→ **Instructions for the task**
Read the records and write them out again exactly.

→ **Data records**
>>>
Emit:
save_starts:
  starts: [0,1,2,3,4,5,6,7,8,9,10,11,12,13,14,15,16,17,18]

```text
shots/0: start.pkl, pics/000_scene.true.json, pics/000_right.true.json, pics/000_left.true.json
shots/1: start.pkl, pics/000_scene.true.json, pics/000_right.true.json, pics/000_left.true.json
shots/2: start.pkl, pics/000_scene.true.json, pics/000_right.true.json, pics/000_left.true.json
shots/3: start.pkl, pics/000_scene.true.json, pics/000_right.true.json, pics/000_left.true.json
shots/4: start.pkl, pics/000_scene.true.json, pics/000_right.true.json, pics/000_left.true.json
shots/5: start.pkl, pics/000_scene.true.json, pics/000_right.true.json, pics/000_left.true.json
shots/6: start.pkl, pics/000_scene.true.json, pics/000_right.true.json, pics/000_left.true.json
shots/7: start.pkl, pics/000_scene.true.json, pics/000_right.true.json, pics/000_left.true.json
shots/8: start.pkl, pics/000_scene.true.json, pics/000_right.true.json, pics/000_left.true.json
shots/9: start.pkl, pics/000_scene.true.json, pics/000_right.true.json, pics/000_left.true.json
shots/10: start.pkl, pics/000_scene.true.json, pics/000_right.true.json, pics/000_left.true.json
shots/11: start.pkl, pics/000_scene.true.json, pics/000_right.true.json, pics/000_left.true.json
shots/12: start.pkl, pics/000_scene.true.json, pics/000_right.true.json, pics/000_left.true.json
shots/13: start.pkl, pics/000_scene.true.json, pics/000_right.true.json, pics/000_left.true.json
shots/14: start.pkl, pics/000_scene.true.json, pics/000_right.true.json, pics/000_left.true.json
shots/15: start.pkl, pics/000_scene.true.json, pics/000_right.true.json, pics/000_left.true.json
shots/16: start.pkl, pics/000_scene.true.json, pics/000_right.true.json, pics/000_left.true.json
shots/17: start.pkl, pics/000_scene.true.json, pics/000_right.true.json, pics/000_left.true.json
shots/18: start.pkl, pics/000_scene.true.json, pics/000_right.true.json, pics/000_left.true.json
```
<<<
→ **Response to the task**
Emit:
save_starts:
  starts: [0,1,2,3,4,5,6,7,8,9,10,11,12,13,14,15,16,17,18]

```text
shots/0: start.pkl, pics/000_scene.true.json, pics/000_right.true.json, pics/000_left.true.json
shots/1: start.pkl, pics/000_scene.true.json, pics/000_right.true.json, pics/000_left.true.json
shots/2: start.pkl, pics/000_scene.true.json, pics/000_right.true.json, pics/000_left.true.json
shots/3: start.pkl, pics/000_scene.true.json, pics/000_right.true.json, pics/000_left.true.json
shots/4: start.pkl, pics/000_scene.true.json, pics/000_right.true.json, pics/000_left.true.json
shots/5: start.pkl, pics/000_scene.true.json, pics/000_right.true.json, pics/000_left.true.json
shots/6: start.pkl, pics/000_scene.true.json, pics/000_right.true.json, pics/000_left.true.json
shots/7: start.pkl, pics/000_scene.true.json, pics/000_right.true.json, pics/000_left.true.json
shots/8: start.pkl, pics/000_scene.true.json, pics/000_right.true.json, pics/000_left.true.json
shots/9: start.pkl, pics/000_scene.true.json, pics/000_right.true.json, pics/000_left.true.json
shots/10: start.pkl, pics/000_scene.true.json, pics/000_right.true.json, pics/000_left.true.json
shots/11: start.pkl, pics/000_scene.true.json, pics/000_right.true.json, pics/000_left.true.json
shots/12: start.pkl, pics/000_scene.true.json, pics/000_right.true.json, pics/000_left.true.json
shots/13: start.pkl, pics/000_scene.true.json, pics/000_right.true.json, pics/000_left.true.json
shots/14: start.pkl, pics/000_scene.true.json, pics/000_right.true.json, pics/000_left.true.json
shots/15: start.pkl, pics/000_scene.true.json, pics/000_right.true.json, pics/000_left.true.json
shots/16: start.pkl, pics/000_scene.true.json, pics/000_right.true.json, pics/000_left.true.json
shots/17: start.pkl, pics/000_scene.true.json, pics/000_right.true.json, pics/000_left.true.json
shots/18: start.pkl, pics/000_scene.true.json, pics/000_right.true.json, pics/000_left.true.json
```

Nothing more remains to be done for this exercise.